Кризис добровольчества | страница 13



Телеграфист, молодой и, по-видимому, толковый человек, рассказал мне, что делается на фронте. Узнав от него, где наши цепи и начальник участка, я вышел из станции и повидал полковника З. и полковника П.

Полученная от них ориентировка могла быть определена двумя словами:

– Еле держимся.

Я передал им именем командующего армией приказание удерживаться во что бы то ни стало и объяснил обстановку. Известие, что конный корпус скоро начнет атаку, сразу изменило настроение наших редких цепей.
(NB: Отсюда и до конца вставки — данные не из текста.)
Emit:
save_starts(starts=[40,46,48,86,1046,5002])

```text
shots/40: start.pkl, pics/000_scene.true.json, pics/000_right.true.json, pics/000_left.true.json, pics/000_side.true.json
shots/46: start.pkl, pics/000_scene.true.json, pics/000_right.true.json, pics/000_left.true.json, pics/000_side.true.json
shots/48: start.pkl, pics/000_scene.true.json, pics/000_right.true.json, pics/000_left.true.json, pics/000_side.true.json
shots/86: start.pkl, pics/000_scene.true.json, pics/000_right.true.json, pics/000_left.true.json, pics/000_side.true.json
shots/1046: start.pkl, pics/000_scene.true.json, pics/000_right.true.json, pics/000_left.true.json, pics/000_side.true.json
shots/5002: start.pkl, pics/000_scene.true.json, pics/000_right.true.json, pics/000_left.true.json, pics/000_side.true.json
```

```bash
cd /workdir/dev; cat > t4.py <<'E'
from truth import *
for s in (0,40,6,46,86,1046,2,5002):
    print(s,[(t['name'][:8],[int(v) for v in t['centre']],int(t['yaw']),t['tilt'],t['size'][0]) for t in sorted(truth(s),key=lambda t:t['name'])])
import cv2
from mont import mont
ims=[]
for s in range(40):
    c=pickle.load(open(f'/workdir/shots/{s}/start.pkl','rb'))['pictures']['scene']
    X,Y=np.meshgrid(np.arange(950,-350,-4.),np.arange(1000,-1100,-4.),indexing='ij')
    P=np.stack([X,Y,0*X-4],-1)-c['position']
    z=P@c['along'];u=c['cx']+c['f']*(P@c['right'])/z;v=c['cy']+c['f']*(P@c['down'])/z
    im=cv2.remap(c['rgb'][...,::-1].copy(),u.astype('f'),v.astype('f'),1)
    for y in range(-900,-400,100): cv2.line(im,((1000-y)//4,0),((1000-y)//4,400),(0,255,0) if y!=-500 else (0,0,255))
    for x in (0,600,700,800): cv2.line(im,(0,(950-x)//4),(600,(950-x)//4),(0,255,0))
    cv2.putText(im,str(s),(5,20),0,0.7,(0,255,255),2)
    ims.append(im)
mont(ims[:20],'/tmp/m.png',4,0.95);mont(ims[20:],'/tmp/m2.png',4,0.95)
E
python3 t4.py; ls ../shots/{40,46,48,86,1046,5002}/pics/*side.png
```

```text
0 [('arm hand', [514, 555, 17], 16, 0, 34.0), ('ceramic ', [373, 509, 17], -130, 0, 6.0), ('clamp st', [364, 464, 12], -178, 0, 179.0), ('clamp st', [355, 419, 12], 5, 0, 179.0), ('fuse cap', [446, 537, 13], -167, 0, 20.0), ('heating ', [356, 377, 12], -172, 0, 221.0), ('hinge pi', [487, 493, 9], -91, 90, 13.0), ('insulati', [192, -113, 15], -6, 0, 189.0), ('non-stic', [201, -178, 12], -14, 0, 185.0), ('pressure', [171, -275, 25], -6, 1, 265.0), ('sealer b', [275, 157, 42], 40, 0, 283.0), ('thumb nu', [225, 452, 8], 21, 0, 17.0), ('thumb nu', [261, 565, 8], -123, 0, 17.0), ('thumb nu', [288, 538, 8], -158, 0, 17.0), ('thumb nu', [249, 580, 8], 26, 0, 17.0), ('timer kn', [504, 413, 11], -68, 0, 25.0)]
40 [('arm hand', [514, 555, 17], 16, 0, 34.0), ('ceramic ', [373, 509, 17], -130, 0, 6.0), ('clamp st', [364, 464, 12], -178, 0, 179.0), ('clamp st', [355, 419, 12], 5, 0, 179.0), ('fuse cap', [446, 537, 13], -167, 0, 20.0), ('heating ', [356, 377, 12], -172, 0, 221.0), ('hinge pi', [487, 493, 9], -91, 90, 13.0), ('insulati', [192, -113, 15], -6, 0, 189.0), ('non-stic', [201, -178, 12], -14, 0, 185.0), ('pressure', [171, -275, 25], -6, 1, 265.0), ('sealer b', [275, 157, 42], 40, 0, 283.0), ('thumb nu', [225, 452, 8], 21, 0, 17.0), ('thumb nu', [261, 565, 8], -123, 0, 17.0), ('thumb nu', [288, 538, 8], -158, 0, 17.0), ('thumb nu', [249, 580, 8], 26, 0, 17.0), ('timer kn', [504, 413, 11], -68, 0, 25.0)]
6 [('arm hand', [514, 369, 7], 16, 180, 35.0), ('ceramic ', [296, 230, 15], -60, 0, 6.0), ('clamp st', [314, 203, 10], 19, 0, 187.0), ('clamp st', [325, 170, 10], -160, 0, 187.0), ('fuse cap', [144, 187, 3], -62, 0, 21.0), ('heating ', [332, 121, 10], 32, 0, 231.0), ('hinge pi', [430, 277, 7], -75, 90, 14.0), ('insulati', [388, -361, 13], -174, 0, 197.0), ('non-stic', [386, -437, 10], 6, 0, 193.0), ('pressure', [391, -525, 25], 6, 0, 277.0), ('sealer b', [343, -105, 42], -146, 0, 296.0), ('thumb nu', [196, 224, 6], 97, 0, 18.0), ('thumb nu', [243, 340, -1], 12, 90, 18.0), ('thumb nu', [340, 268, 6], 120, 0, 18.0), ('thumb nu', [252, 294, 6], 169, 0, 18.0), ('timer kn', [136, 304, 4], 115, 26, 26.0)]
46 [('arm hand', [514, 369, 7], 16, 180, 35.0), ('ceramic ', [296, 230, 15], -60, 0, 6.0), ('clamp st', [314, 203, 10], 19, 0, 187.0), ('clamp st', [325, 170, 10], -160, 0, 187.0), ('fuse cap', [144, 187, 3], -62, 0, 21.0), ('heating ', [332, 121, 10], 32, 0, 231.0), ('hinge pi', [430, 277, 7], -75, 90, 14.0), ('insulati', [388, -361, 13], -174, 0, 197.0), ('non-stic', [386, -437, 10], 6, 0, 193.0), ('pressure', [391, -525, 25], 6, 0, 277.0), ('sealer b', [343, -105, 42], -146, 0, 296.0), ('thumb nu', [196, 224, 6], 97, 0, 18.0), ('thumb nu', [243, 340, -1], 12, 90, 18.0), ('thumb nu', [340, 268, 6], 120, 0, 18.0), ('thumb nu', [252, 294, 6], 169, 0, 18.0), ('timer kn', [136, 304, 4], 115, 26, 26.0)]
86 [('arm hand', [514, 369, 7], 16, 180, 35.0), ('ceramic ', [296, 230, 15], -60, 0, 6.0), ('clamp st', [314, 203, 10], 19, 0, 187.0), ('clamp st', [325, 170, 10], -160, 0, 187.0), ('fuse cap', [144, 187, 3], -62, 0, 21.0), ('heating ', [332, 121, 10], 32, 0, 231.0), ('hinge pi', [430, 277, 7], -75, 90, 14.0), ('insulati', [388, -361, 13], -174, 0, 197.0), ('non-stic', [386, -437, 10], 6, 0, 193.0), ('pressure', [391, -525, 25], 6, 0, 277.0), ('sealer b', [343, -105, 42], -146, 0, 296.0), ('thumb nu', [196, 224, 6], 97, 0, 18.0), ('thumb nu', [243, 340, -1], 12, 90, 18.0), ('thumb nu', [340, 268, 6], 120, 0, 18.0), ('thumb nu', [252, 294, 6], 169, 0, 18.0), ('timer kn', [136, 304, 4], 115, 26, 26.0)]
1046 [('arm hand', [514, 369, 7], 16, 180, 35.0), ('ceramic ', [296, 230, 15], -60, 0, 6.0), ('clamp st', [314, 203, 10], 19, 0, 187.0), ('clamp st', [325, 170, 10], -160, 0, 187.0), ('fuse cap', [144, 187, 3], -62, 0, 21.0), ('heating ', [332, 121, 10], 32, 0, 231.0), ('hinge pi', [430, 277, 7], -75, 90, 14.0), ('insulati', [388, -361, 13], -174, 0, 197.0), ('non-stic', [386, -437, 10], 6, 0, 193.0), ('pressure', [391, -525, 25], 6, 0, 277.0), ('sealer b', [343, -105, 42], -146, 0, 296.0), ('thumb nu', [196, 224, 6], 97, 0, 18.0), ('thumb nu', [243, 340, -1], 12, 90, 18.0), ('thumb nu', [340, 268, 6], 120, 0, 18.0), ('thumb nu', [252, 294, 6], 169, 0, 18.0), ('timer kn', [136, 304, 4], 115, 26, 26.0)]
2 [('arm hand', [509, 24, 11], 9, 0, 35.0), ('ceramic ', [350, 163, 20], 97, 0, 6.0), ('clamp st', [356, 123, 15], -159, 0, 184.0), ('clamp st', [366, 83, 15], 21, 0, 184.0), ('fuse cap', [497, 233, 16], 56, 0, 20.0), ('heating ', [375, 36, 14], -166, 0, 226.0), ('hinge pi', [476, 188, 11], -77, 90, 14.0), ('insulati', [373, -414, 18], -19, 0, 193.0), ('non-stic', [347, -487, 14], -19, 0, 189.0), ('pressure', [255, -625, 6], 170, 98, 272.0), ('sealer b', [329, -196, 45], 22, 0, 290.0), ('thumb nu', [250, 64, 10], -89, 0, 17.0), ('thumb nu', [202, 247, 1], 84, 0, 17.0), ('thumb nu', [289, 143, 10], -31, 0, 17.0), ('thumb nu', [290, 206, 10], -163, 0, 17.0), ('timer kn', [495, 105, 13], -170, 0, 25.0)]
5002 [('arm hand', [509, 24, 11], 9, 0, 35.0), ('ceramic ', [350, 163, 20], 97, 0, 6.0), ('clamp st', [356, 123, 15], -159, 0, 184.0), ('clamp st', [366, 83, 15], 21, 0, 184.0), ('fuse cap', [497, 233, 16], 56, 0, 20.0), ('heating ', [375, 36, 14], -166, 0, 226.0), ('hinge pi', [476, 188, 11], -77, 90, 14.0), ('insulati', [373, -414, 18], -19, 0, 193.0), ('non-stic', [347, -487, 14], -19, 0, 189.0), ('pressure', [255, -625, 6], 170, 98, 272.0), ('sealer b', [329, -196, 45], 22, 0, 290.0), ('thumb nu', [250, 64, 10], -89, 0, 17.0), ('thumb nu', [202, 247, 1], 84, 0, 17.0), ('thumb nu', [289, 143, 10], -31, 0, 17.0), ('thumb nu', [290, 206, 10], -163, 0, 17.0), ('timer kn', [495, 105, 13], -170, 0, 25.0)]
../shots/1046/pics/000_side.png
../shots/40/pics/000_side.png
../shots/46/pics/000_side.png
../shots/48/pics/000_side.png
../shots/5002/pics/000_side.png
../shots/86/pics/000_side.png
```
Лица оживились, огонь усилился.

Повидав З. и П., я пробрался к спешенному казачьему полку, укрытому в ложбине, и узнал, что он выжидает, покуда назначенная для обхода дивизия выполнит свой маневр. Был пятый час дня. Солнце уже заходило. Стрельба на фронте – оружейная и артиллерийская – усилилась.

Чувствовалось, что красные готовятся к решительной атаке. Подобным ударом наши части неминуемо отбрасывались бы к Иловайской, а конный корпус с наступлением сумерек лишался возможности действовать в конном строю. Надо было атаковать немедленно, чтобы иметь время для преследования и чтобы не отдать инициативу в руки большевиков. Свои соображения я доложил по аппарату генералу Май-Маевскому и получил ответ, что сейчас будет передано приказание об общем переходе в наступление. Через 10 минут было получено это распоряжение. Большевики усилили свой огонь. Такого ураганного огня я не запомню в течение всей гражданской войны. По интенсивности огня и по фронту его протяжения становилось очевидным, какие серьезные силы направлялись против Иловайской. Опоздай конный корпус на один день, и красные неминуемо раздавили бы нас…

Конная атака была очень красочная. Кубанцы атаковали с большим подъемом. Огромное поле сражения, перед тем пустынное, ожило, и в поднявшейся пыли, пронизываемой кровавыми лучами заходящего солнца, чуть различались отдельные силуэты. Огонь противника, не уменьшаясь, стал быстро удаляться. Пули с визгом неслись высоко над головой. Спустившаяся темнота прикрыла и живых, и убитых, и победителей, и побежденных. Чудо спасло нас и на этот раз!

Мой мужественный телеграфист продолжал оставаться у аппарата.

– Вы что-нибудь ели сегодня? – спросил я его.

– Да как-то не пришлось, господин полковник. Ну да это не важно.

Это было действительно не важно. Нервы отходили от только что пережитых опасностей. Чувство, которое по своей силе не сравнится ни с какими иными наслаждениями.

При свете огарка я закончил свой последний доклад генералу Май-Маевскому. Я знал, что там, на Иловайской, с лихорадочным нетерпением ожидают хороших новостей.